Öte yandan, bir anda dünya medyasında odak haline gelen Prof. Dr Uğur Şahin ve Prof. Dr. Özlem Türeci'nin, ürettikleri aşıyı yaptırıp yaptırmadıkları merak konusu oldu.
Pfizer ile ürettikleri aşının BioNTech şirketi çalışanlarına yapılıp yapılmadığına ilişkin sorusuna Şahin-Türeci çifti "Henüz değil" yanıtını verdi. "Klinik düzenlemelerden dolayı aşı yaptırmamıza izin verilmiyor" diyen Şahin, "Aşı şu anda sadece klinik deneyler dahilinde uygulanabiliyor. Ve klinik denemelere şirket çalışanlarının katılmasına izin verilmiyor. Yani bu, aşıya diğer insanların da erişimi olduğunda bizim de erişebileceğimiz anlamına geliyor" diye konuştu.

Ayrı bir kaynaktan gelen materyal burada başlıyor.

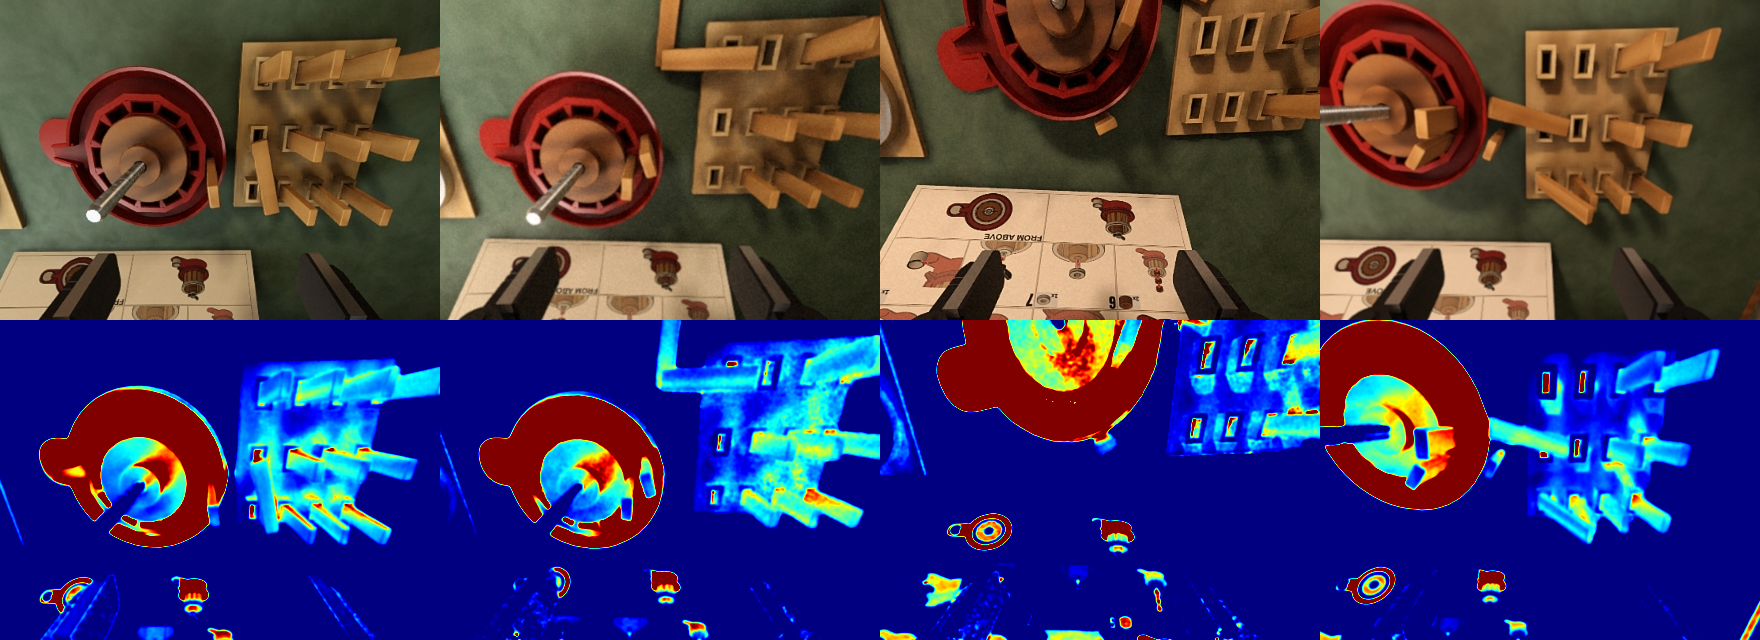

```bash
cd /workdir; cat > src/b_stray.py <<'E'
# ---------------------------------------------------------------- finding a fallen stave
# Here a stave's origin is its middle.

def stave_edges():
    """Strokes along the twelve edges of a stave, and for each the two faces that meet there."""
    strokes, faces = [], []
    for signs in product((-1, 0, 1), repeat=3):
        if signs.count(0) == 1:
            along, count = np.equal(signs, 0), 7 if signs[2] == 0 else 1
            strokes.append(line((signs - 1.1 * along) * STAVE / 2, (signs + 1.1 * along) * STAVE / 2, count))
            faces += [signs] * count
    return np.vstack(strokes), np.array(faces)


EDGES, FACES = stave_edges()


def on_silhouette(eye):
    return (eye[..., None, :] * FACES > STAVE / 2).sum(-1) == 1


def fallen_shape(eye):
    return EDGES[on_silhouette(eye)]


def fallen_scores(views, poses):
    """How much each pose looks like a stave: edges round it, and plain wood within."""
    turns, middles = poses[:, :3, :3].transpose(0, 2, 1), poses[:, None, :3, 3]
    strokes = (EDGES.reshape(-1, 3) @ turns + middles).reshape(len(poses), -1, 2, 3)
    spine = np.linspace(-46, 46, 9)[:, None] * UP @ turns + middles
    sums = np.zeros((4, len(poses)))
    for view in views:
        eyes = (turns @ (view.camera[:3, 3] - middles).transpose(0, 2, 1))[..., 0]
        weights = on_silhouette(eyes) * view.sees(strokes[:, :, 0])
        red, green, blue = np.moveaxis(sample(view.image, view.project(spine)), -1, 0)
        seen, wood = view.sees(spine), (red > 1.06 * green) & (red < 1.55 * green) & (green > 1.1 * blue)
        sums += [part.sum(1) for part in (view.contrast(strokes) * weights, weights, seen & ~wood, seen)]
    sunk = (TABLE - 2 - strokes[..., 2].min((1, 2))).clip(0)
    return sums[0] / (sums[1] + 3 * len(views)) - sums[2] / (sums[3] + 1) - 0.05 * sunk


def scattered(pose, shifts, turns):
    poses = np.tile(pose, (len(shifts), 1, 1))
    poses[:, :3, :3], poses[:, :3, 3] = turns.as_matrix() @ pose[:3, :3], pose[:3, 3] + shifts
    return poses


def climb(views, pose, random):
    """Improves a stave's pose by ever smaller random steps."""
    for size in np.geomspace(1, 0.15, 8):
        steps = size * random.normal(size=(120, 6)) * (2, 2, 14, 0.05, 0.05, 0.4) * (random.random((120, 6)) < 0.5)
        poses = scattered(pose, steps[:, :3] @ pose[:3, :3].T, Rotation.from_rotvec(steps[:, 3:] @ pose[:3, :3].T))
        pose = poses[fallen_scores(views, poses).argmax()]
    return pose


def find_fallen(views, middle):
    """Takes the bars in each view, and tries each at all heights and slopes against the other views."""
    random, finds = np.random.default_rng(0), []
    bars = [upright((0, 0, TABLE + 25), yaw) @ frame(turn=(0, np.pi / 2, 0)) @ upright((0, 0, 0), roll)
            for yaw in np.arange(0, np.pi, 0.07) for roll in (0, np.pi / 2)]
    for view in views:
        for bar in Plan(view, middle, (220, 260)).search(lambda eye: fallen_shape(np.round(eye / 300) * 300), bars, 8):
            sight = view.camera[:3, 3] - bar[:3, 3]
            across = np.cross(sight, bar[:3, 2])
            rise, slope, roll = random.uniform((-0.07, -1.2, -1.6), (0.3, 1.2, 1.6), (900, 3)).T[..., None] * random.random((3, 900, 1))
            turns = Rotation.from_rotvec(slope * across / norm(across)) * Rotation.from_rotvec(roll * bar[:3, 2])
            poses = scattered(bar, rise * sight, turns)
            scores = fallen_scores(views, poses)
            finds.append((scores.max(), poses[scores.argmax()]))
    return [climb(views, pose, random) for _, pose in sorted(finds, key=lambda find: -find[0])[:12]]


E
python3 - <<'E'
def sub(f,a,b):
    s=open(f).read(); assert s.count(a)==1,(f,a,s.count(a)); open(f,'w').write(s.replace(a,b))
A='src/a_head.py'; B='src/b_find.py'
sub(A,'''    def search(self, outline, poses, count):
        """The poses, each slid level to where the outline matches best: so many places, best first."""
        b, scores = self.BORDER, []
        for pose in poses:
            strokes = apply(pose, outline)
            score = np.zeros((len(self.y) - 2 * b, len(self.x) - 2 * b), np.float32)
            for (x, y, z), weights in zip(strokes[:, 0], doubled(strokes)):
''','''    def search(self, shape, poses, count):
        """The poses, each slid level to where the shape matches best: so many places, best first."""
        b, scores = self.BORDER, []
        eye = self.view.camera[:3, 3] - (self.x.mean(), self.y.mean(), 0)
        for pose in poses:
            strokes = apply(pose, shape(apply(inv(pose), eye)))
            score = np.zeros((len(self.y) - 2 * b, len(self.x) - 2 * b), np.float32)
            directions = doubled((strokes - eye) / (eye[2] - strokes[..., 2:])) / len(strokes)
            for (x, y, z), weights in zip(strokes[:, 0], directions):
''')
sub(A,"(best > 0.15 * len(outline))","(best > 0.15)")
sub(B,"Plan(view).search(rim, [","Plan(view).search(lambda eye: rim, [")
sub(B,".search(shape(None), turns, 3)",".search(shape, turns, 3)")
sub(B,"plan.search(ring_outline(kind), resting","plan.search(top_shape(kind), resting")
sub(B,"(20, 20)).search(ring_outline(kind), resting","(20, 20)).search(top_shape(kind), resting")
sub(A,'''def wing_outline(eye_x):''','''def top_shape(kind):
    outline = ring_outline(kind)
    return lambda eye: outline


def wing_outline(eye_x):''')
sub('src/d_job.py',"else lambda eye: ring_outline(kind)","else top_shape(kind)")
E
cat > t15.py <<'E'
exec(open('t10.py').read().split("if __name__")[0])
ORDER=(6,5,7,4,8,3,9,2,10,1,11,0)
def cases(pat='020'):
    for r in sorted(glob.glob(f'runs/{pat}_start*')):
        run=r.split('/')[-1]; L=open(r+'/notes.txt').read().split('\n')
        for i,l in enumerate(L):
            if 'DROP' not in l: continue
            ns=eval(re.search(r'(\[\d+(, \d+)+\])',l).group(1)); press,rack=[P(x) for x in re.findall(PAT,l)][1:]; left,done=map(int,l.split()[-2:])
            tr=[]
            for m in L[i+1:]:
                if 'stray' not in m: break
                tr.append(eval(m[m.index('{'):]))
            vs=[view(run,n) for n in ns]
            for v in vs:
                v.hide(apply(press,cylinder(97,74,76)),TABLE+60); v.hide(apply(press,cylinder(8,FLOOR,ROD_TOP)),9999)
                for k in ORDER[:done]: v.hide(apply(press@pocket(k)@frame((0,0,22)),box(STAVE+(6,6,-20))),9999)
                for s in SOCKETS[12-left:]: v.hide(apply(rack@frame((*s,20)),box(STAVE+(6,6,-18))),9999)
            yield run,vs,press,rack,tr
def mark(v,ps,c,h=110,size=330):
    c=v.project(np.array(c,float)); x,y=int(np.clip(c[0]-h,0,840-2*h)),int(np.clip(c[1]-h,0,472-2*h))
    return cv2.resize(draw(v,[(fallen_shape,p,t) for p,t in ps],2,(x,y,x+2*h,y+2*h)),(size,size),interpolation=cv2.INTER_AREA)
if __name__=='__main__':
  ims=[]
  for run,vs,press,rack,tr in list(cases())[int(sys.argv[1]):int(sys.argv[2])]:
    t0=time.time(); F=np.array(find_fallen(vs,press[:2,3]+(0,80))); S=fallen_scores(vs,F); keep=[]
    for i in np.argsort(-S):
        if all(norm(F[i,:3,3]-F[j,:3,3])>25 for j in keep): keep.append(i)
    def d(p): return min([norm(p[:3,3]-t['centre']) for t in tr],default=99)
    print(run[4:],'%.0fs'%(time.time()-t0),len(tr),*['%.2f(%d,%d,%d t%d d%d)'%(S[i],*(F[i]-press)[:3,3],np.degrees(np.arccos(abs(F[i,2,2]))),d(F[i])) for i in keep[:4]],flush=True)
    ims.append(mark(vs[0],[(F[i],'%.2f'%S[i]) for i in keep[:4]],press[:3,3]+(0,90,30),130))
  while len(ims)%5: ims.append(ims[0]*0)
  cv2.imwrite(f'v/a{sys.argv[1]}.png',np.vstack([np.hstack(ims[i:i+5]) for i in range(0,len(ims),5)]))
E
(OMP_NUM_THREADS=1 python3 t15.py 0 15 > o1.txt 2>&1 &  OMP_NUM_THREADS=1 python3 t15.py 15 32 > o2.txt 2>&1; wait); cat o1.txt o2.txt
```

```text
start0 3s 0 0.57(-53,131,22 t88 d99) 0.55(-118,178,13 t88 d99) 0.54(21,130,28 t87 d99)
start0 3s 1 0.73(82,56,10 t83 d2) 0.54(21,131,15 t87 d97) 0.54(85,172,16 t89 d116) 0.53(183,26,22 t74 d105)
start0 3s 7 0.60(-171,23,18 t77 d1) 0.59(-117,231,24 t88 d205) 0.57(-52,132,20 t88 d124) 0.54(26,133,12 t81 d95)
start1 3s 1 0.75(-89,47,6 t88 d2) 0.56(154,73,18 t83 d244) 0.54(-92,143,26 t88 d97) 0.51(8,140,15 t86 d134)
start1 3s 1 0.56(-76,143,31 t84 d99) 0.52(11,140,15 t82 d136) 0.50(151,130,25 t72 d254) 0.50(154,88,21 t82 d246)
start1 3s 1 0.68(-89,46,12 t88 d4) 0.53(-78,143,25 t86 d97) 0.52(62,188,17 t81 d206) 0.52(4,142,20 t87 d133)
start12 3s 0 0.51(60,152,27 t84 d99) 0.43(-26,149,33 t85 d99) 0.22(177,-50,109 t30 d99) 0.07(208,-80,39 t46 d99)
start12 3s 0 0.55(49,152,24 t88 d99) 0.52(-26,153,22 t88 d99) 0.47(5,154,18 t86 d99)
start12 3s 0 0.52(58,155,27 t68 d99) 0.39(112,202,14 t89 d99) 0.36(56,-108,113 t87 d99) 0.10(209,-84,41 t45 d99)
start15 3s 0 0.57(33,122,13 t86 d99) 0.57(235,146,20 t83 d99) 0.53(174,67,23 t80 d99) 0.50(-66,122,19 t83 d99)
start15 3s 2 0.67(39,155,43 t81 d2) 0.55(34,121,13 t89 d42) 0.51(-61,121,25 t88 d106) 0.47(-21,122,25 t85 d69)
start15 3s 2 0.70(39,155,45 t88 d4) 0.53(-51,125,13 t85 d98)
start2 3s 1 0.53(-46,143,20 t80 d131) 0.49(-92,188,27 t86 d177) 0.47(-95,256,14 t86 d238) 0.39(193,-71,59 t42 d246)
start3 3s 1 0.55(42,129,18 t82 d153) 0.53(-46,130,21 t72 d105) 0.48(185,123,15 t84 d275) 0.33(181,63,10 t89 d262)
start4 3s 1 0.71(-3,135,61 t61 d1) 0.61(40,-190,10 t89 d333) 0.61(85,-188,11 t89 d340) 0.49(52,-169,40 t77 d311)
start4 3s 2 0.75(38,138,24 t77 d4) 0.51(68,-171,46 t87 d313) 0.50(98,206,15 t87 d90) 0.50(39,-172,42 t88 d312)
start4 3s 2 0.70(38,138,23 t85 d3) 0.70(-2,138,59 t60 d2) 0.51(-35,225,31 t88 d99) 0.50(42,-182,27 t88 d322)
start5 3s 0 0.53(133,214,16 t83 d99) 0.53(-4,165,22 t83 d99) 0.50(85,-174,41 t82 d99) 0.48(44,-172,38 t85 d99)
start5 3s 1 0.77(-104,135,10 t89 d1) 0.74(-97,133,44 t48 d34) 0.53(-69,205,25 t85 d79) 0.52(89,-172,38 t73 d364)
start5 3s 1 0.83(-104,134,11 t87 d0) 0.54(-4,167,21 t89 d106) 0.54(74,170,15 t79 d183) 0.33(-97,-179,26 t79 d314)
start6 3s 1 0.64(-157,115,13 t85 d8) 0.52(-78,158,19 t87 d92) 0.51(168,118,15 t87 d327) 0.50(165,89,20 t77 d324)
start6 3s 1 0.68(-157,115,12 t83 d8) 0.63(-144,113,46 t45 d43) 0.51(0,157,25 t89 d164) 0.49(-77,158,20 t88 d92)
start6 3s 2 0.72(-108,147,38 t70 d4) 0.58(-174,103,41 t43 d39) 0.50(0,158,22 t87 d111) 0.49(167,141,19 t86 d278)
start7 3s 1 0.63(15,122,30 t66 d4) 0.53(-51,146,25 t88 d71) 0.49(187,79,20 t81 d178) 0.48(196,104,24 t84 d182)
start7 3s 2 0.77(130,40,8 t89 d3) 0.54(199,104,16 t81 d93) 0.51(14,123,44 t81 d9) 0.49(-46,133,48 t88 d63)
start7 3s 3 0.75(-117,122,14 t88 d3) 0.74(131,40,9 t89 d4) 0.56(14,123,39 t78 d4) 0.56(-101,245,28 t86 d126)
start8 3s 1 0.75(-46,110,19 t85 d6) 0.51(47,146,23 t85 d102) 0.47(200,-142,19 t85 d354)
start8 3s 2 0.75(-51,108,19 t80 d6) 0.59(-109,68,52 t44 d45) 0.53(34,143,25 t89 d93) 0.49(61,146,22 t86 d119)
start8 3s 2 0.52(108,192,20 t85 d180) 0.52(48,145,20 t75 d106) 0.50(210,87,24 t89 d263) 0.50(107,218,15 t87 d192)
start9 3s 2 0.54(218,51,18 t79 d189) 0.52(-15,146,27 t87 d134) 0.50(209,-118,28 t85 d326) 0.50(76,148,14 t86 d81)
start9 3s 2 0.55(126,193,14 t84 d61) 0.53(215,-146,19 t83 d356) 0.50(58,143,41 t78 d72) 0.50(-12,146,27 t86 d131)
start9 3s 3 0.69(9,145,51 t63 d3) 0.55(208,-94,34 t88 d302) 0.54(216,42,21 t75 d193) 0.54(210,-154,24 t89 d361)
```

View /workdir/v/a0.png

Dünyanın dikkatle izlediği iki bilim insanının Türk kökenli olmasına ilişkin yöneltilen soruya ise Uğur Şahin şöyle yanıt verdi: "Evet, bir taraftan bizim yaşamlarımızın başkaca insanlara ilham vermesini tamamıyla anlıyorum. Sadece göçmenlere ilişkin de değil. Aşının Almanya'da üretilmesiyle de ilgili. Yani, insanlar bu Alman aşısı olduğu için gurur duyuyor, ya da bu aşı Türkiye'den gelen insanlar tarafından yapıldı. Sanıyorum ki tüm bu olumlu duygular tamamıyla güzel. İnsanlara ilham verebiliyorsak, bu iyi bir şey"
Birçok ülke, milyonlarca aşı dozu için sözleşme imzalama yarışına girerken, BioNTech, ortağı Pfizer ile 2020 sonuna kadar 100 milyon ve 2021'de de yaklaşık 1,3 milyar doz aşı üretmeyi planlıyor. Pfizer ve BioNTech, söz konusu aşının tedariki için ABD, Avrupa Birliği (AB), İngiltere, Kanada ve Japonya ile ön anlaşmalar imzaladı. Şirketler, ABD hükümetine bu yıldan itibaren 100 milyon doz aşı sağlamak için 1,95 milyar dolarlık anlaşma yaptı. AB Komisyonu da 300 milyon doza kadar aşı almak için bu şirketlerle yakında nihai sözleşme imzalayacağını duyurdu.
Şirket, geçtiğimiz haftalarda yaptığı açıklamada, Covid-19 aşısının son aşamasının nihai sonuçlarının %95 etkili olduğunu gösterdiğini ve gerekli iki aylık güvenlik verilerine sahip olduklarını açıkladı.